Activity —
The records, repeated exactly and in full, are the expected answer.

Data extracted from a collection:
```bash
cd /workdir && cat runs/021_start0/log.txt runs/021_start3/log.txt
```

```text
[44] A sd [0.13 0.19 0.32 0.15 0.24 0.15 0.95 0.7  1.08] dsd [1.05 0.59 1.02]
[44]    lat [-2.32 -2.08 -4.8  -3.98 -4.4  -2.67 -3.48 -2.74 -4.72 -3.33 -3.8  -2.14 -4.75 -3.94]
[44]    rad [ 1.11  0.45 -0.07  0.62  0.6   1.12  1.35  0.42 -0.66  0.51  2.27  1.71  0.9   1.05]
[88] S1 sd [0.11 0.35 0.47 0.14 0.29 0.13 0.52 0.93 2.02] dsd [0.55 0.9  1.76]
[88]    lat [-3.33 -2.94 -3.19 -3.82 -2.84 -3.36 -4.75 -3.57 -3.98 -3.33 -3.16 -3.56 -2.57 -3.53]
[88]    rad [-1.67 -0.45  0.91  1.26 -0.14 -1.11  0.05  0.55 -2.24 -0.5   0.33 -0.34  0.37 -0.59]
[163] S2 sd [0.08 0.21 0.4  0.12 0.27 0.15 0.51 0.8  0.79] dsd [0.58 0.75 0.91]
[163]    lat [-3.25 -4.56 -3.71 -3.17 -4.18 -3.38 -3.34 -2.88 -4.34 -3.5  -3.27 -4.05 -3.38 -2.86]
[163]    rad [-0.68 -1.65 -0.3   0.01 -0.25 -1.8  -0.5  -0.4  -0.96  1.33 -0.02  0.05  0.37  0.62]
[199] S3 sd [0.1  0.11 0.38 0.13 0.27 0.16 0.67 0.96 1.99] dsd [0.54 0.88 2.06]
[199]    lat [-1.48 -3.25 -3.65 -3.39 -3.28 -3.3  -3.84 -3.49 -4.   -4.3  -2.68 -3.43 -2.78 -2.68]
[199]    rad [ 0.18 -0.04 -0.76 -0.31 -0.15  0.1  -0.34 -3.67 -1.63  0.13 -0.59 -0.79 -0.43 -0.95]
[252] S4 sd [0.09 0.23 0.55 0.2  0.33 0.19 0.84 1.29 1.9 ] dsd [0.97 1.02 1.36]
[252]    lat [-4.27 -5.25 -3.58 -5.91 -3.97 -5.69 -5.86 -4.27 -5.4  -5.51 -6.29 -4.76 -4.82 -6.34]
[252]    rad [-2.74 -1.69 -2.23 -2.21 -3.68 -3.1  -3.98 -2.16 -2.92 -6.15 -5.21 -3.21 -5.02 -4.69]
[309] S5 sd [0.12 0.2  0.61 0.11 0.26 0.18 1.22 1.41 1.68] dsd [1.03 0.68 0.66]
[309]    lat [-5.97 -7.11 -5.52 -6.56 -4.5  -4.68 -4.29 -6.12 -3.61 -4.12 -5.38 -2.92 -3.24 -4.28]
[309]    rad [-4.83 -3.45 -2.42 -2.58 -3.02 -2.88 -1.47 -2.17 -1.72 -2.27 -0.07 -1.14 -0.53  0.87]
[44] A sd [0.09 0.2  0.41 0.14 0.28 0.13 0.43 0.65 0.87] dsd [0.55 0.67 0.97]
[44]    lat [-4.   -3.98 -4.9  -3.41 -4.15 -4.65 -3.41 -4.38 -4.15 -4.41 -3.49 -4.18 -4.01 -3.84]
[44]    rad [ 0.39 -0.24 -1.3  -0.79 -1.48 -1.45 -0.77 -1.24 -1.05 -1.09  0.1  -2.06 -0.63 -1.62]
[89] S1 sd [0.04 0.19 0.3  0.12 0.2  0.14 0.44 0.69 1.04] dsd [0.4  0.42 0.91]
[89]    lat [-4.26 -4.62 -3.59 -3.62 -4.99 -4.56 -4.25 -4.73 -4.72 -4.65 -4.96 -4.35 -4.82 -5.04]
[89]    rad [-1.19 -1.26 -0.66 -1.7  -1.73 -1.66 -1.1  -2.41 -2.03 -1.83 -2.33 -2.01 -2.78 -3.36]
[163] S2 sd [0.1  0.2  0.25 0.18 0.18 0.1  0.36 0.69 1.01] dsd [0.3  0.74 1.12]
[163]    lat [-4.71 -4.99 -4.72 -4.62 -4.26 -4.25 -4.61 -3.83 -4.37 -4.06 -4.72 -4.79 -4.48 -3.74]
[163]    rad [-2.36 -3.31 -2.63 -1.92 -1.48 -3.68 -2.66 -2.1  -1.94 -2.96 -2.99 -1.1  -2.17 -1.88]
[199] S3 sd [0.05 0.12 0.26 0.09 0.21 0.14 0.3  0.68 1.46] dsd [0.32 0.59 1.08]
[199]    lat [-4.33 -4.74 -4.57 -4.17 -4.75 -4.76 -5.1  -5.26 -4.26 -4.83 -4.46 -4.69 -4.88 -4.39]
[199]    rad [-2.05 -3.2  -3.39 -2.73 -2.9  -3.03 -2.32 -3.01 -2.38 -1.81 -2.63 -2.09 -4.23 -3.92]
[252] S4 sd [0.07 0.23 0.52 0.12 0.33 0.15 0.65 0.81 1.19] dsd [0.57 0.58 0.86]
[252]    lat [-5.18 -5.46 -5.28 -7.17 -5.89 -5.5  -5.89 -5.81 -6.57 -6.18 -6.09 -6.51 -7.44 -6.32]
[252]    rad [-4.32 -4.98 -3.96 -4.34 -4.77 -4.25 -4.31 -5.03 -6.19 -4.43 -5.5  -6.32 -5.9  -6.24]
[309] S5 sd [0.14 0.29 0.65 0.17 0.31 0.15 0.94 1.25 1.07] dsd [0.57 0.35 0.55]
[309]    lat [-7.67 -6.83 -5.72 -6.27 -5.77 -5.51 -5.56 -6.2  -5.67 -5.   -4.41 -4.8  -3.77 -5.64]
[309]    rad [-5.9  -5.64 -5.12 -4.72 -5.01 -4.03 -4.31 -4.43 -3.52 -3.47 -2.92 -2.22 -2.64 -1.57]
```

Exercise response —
```bash
cd /workdir && cat runs/021_start0/log.txt runs/021_start3/log.txt
```

```text
[44] A sd [0.13 0.19 0.32 0.15 0.24 0.15 0.95 0.7  1.08] dsd [1.05 0.59 1.02]
[44]    lat [-2.32 -2.08 -4.8  -3.98 -4.4  -2.67 -3.48 -2.74 -4.72 -3.33 -3.8  -2.14 -4.75 -3.94]
[44]    rad [ 1.11  0.45 -0.07  0.62  0.6   1.12  1.35  0.42 -0.66  0.51  2.27  1.71  0.9   1.05]
[88] S1 sd [0.11 0.35 0.47 0.14 0.29 0.13 0.52 0.93 2.02] dsd [0.55 0.9  1.76]
[88]    lat [-3.33 -2.94 -3.19 -3.82 -2.84 -3.36 -4.75 -3.57 -3.98 -3.33 -3.16 -3.56 -2.57 -3.53]
[88]    rad [-1.67 -0.45  0.91  1.26 -0.14 -1.11  0.05  0.55 -2.24 -0.5   0.33 -0.34  0.37 -0.59]
[163] S2 sd [0.08 0.21 0.4  0.12 0.27 0.15 0.51 0.8  0.79] dsd [0.58 0.75 0.91]
[163]    lat [-3.25 -4.56 -3.71 -3.17 -4.18 -3.38 -3.34 -2.88 -4.34 -3.5  -3.27 -4.05 -3.38 -2.86]
[163]    rad [-0.68 -1.65 -0.3   0.01 -0.25 -1.8  -0.5  -0.4  -0.96  1.33 -0.02  0.05  0.37  0.62]
[199] S3 sd [0.1  0.11 0.38 0.13 0.27 0.16 0.67 0.96 1.99] dsd [0.54 0.88 2.06]
[199]    lat [-1.48 -3.25 -3.65 -3.39 -3.28 -3.3  -3.84 -3.49 -4.   -4.3  -2.68 -3.43 -2.78 -2.68]
[199]    rad [ 0.18 -0.04 -0.76 -0.31 -0.15  0.1  -0.34 -3.67 -1.63  0.13 -0.59 -0.79 -0.43 -0.95]
[252] S4 sd [0.09 0.23 0.55 0.2  0.33 0.19 0.84 1.29 1.9 ] dsd [0.97 1.02 1.36]
[252]    lat [-4.27 -5.25 -3.58 -5.91 -3.97 -5.69 -5.86 -4.27 -5.4  -5.51 -6.29 -4.76 -4.82 -6.34]
[252]    rad [-2.74 -1.69 -2.23 -2.21 -3.68 -3.1  -3.98 -2.16 -2.92 -6.15 -5.21 -3.21 -5.02 -4.69]
[309] S5 sd [0.12 0.2  0.61 0.11 0.26 0.18 1.22 1.41 1.68] dsd [1.03 0.68 0.66]
[309]    lat [-5.97 -7.11 -5.52 -6.56 -4.5  -4.68 -4.29 -6.12 -3.61 -4.12 -5.38 -2.92 -3.24 -4.28]
[309]    rad [-4.83 -3.45 -2.42 -2.58 -3.02 -2.88 -1.47 -2.17 -1.72 -2.27 -0.07 -1.14 -0.53  0.87]
[44] A sd [0.09 0.2  0.41 0.14 0.28 0.13 0.43 0.65 0.87] dsd [0.55 0.67 0.97]
[44]    lat [-4.   -3.98 -4.9  -3.41 -4.15 -4.65 -3.41 -4.38 -4.15 -4.41 -3.49 -4.18 -4.01 -3.84]
[44]    rad [ 0.39 -0.24 -1.3  -0.79 -1.48 -1.45 -0.77 -1.24 -1.05 -1.09  0.1  -2.06 -0.63 -1.62]
[89] S1 sd [0.04 0.19 0.3  0.12 0.2  0.14 0.44 0.69 1.04] dsd [0.4  0.42 0.91]
[89]    lat [-4.26 -4.62 -3.59 -3.62 -4.99 -4.56 -4.25 -4.73 -4.72 -4.65 -4.96 -4.35 -4.82 -5.04]
[89]    rad [-1.19 -1.26 -0.66 -1.7  -1.73 -1.66 -1.1  -2.41 -2.03 -1.83 -2.33 -2.01 -2.78 -3.36]
[163] S2 sd [0.1  0.2  0.25 0.18 0.18 0.1  0.36 0.69 1.01] dsd [0.3  0.74 1.12]
[163]    lat [-4.71 -4.99 -4.72 -4.62 -4.26 -4.25 -4.61 -3.83 -4.37 -4.06 -4.72 -4.79 -4.48 -3.74]
[163]    rad [-2.36 -3.31 -2.63 -1.92 -1.48 -3.68 -2.66 -2.1  -1.94 -2.96 -2.99 -1.1  -2.17 -1.88]
[199] S3 sd [0.05 0.12 0.26 0.09 0.21 0.14 0.3  0.68 1.46] dsd [0.32 0.59 1.08]
[199]    lat [-4.33 -4.74 -4.57 -4.17 -4.75 -4.76 -5.1  -5.26 -4.26 -4.83 -4.46 -4.69 -4.88 -4.39]
[199]    rad [-2.05 -3.2  -3.39 -2.73 -2.9  -3.03 -2.32 -3.01 -2.38 -1.81 -2.63 -2.09 -4.23 -3.92]
[252] S4 sd [0.07 0.23 0.52 0.12 0.33 0.15 0.65 0.81 1.19] dsd [0.57 0.58 0.86]
[252]    lat [-5.18 -5.46 -5.28 -7.17 -5.89 -5.5  -5.89 -5.81 -6.57 -6.18 -6.09 -6.51 -7.44 -6.32]
[252]    rad [-4.32 -4.98 -3.96 -4.34 -4.77 -4.25 -4.31 -5.03 -6.19 -4.43 -5.5  -6.32 -5.9  -6.24]
[309] S5 sd [0.14 0.29 0.65 0.17 0.31 0.15 0.94 1.25 1.07] dsd [0.57 0.35 0.55]
[309]    lat [-7.67 -6.83 -5.72 -6.27 -5.77 -5.51 -5.56 -6.2  -5.67 -5.   -4.41 -4.8  -3.77 -5.64]
[309]    rad [-5.9  -5.64 -5.12 -4.72 -5.01 -4.03 -4.31 -4.43 -3.52 -3.47 -2.92 -2.22 -2.64 -1.57]
```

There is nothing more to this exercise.